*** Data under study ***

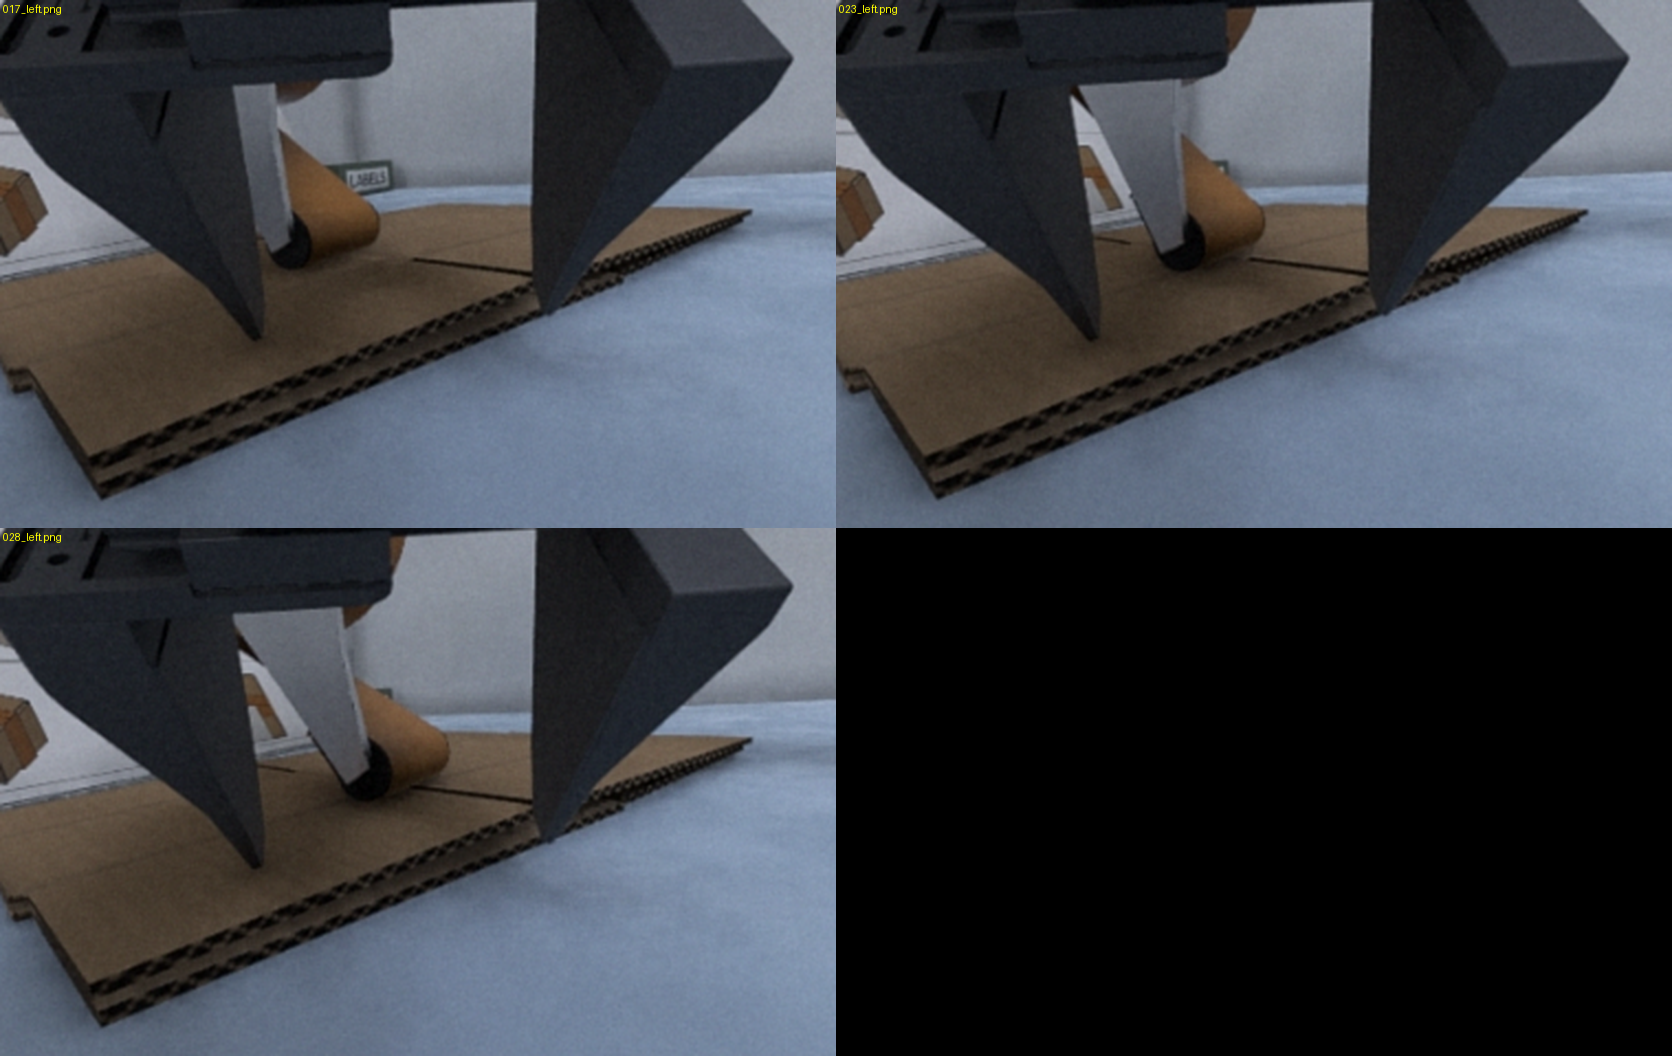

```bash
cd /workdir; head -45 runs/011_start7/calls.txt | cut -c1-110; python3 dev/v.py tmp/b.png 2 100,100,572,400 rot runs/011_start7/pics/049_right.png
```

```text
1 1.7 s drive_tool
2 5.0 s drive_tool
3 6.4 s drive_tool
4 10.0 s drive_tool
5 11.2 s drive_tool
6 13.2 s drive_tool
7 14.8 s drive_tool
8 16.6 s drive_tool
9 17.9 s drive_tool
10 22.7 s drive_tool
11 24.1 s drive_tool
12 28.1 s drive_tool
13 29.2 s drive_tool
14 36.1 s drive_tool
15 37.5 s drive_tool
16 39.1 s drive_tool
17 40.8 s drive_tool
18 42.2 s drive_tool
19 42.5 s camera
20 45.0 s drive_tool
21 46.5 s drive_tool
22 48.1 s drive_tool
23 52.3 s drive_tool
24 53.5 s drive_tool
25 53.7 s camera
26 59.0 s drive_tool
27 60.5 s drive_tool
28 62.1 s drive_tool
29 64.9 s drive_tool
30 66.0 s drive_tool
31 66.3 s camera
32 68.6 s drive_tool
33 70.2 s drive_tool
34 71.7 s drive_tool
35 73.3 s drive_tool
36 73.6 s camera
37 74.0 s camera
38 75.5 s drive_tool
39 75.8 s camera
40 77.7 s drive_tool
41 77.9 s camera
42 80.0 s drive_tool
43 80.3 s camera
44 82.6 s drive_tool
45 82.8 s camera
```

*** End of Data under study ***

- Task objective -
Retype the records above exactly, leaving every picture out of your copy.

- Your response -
```bash
cd /workdir; head -45 runs/011_start7/calls.txt | cut -c1-110; python3 dev/v.py tmp/b.png 2 100,100,572,400 rot runs/011_start7/pics/049_right.png
```

```text
1 1.7 s drive_tool
2 5.0 s drive_tool
3 6.4 s drive_tool
4 10.0 s drive_tool
5 11.2 s drive_tool
6 13.2 s drive_tool
7 14.8 s drive_tool
8 16.6 s drive_tool
9 17.9 s drive_tool
10 22.7 s drive_tool
11 24.1 s drive_tool
12 28.1 s drive_tool
13 29.2 s drive_tool
14 36.1 s drive_tool
15 37.5 s drive_tool
16 39.1 s drive_tool
17 40.8 s drive_tool
18 42.2 s drive_tool
19 42.5 s camera
20 45.0 s drive_tool
21 46.5 s drive_tool
22 48.1 s drive_tool
23 52.3 s drive_tool
24 53.5 s drive_tool
25 53.7 s camera
26 59.0 s drive_tool
27 60.5 s drive_tool
28 62.1 s drive_tool
29 64.9 s drive_tool
30 66.0 s drive_tool
31 66.3 s camera
32 68.6 s drive_tool
33 70.2 s drive_tool
34 71.7 s drive_tool
35 73.3 s drive_tool
36 73.6 s camera
37 74.0 s camera
38 75.5 s drive_tool
39 75.8 s camera
40 77.7 s drive_tool
41 77.9 s camera
42 80.0 s drive_tool
43 80.3 s camera
44 82.6 s drive_tool
45 82.8 s camera
```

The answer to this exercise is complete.